Accuracy in ANR publications is a primary goal. If a UC ANR specialist, advisor or staff person receives a comment or complaint about inaccuracy or other issues in an ANR peer-reviewed publication, we should not hesitate to look into the issue. The following steps have been approved by the Communications Advisory Board to respond to a reader's concern in a way that parallels the ANR peer review process and respects the ANR author. 

  1. The ANR individual receiving the comment or compliant asks that it be put in writing.

  2. The ANR individual forwards the comment/compliant to Communication Services (CSIT).

  3. CSIT acknowledges the commenter to say we will look into it.

  4. CSIT contacts the publication’s author. The process is then similar to a query raised in peer review; the author is asked to respond in writing.
    a. Author could oppose the comment/complaint and must explain why
    b. Author could agree that concerns could be valid

  5. CSIT sends the author’s response to the appropriate ANR associate editor (AE). If the author opposes the concern raised, the AE has the option to get a second opinion by an internal or other academic expert in the subject matter or commodity expert competent to address the specific issue.

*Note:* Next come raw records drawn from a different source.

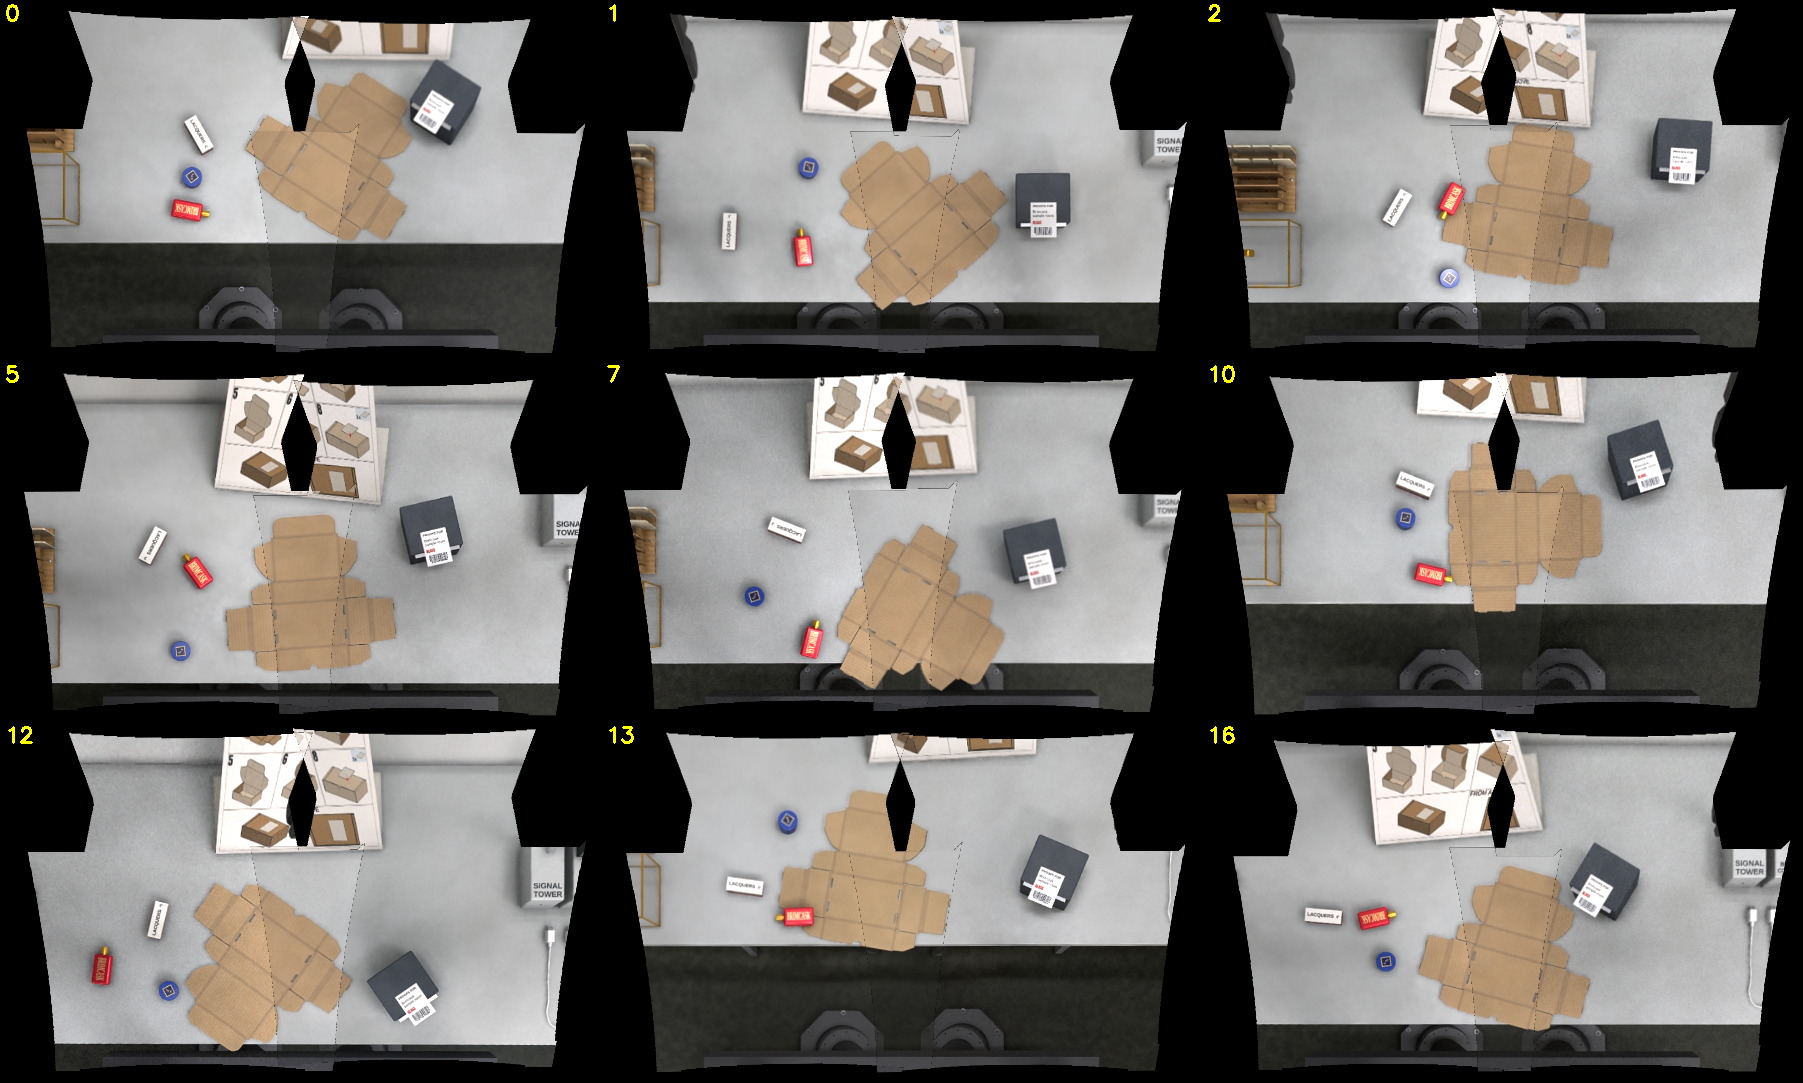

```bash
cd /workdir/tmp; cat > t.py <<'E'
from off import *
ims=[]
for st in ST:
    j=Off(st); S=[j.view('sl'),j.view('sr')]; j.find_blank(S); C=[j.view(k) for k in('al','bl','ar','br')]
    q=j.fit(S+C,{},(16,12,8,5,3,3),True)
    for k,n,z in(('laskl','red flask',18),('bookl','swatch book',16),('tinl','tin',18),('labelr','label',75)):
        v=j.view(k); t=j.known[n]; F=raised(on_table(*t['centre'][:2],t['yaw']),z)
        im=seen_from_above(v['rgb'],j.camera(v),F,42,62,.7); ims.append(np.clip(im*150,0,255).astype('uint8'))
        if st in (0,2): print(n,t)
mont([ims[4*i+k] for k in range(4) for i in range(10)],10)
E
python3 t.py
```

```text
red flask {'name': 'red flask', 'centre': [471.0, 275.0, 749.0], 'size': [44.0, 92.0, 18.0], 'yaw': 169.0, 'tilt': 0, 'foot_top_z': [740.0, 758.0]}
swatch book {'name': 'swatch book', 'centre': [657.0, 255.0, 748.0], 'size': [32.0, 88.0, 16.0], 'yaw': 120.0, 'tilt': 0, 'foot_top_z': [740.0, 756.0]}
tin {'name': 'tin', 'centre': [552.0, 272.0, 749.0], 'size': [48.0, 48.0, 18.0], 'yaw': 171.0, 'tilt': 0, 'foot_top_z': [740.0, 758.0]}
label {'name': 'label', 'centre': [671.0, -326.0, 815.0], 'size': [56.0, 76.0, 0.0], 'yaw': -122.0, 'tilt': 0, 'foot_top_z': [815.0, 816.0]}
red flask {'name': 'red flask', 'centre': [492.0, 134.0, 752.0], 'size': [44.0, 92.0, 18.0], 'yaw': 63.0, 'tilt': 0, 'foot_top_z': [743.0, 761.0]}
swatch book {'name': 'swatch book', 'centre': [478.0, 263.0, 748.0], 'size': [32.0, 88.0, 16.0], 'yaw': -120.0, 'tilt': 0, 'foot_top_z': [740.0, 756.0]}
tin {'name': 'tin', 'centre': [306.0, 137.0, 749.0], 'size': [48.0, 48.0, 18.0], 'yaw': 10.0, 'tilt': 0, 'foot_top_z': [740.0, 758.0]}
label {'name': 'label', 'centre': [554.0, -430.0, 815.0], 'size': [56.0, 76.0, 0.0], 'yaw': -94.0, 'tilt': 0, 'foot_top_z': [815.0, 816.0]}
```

  6. If author agrees with the comment, he/she and the AE decide how to correct the material; another review that focuses on the specific issue only may be helpful; the author could suggest such a reviewer.

  7. The decision and corrected text is returned to CSIT.
    An electronic publication is correction online
    A printed book may need an errata page inserted if correction warrants

  8. CSIT replies to the original commenter and the ANR individual who brought the issue forward.